U.S ports most expensive on D&D charges: Container xChange
Despite increased regulatory scrutiny, New York, Long Beach, Los Angeles, Oakland and Savannah had high D&D charges.
Demurrage and Detention (D&D) charges imposed on U.S. shippers by container lines continue to be the most expensive in the world, and have increased this year even as global average fees have fallen from the record highs of 2021, according to the latest report from Container xChange.
New York leads the way in first place followed by the ports of Long Beach, Los Angeles, Oakland and Savannah, says Container xChange's Demurrage & Detention Benchmark 2022 report.
"All five ports are more than 2-3 times more expensive than Hong Kong in the seventh spot, and at least 20 times more expensive than leading Asian container hubs such as Dalian in China and Busan in Korea," says the report.
Container xChange ranked the 60 most expensive global ports for D&D charges levied by eight container lines on customers two weeks after cargo arrives at the port or is discharged from the vessel.
Demurrage: "Charge paid for the use of containers within the terminal beyond the free time period. For import cargo, the demurrage time is the period from container discharge from the vessel until gate-out of the full container from the terminal. For export cargo, the demurrage time is the period from gate-in of the full container into the terminal until the full container is loaded on board a vessel."
Detention: "Charge paid for the use of containers outside of the terminal or depot, beyond the free time period. For import cargo, the detention time is the period from gate-out of the full container until gate-in of the empty container into the restoration point. For export cargo, the detention time is the period from the pick-up of the empty container from the terminal or depot until gate-in of the full container in the terminal."
Spotlight on D&D
Under heavy pressure from shipper lobbyists, U.S. President Joe Biden signed the Ocean Shipping Reform Act (OSRA) into law on June 16, 2022. OSRA gives the Federal Maritime Commission the power to act more assertively on D&D charges and shifts the burden of proof for the reasonableness of fees to ocean carriers instead of shippers, says the report.

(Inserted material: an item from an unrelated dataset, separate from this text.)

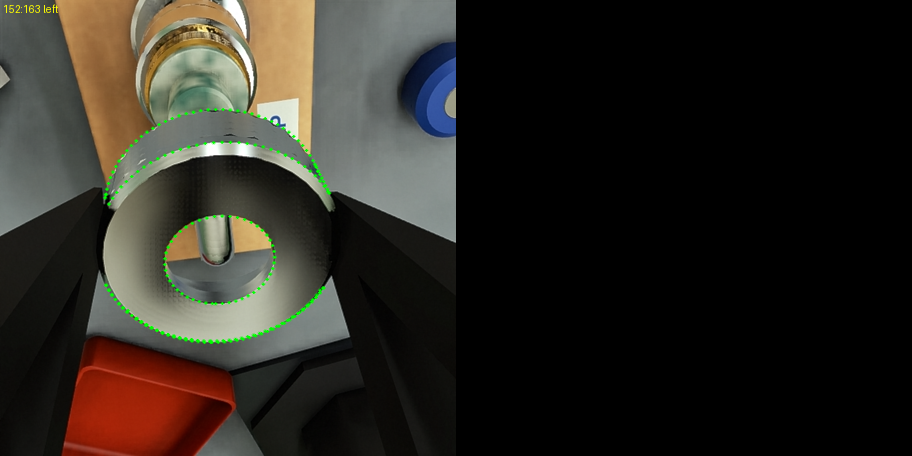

"Throughout the pandemic, as shipping costs have soared and inflation has become a threat to the U.S. economy, the focus on container line behaviour by politicians and regulators has magnified," says Christian Roeloffs, Co-Founder, Container xChange.
"U.S. agricultural shippers have been particularly outspoken about their inability to find affordable empty containers for exports. But importers have been equally outraged by what many believe has been profiteering on D&D charges by container lines. Some have started legal actions against carriers. This really came into the cross hairs of President Biden this year when he has been highly critical of container lines. His administration addressed D&D in the Ocean Shipping Reform Act and we're now waiting to see how this will be implemented and whether it will change shipper or carrier behaviour significantly."
Global average D&D declines; U.S. hubs see increase
The Demurrage & Detention Benchmark 2022 report finds that the global average D&D charges increased by 38 percent for standard-sized containers from $586 in 2020 to $868 in 2021.
"So far in 2022, average D&D charges at the major ports have declined to an average of $664 per container or by 26 percent, although fees remain far higher than pre-pandemic by around 12 percent."
U.S. shippers, however, are not benefitting from these global declines, says the report. "For example, in May 2022, the average charges levied by container lines on customers two weeks after a box was discharged from the vessel at the port of Long Beach was $2,730 per container, up from $2,638 a year earlier. At the port of Los Angeles, in May 2022, the average D&D fees increased from $2,594 per container in 2021 to $2,672 per container."
Fees vary by port and carrier
Of the leading container lines across ports, COSCO currently has the lowest D&D charges while HMM's D&D fees are the highest.
By region, D&D charges in May in the U.S. were the highest at $2,692 per container. This compared to $549 in Europe, $482 in India, $453 in China and $366 in the Rest of Asia, the report said.
Reducing D&D costs
Dr. Johannes Schlingmeier, CEO & Founder, Container xChange, says using shipper-owned containers (SOCs) instead of shipping line/carrier-owned containers (COCs) could help reduce shipper supply chain costs.
"Taking the SOC option means you're not leasing a container from the shipping line," he said. "So, if your container gets held up inside or outside of the terminal, you won't have to pay late fees to them. "
Better planning by supply chain partners and better communication between logistics partners and stakeholders can help reduce liability and exposure, Schlingmeier added.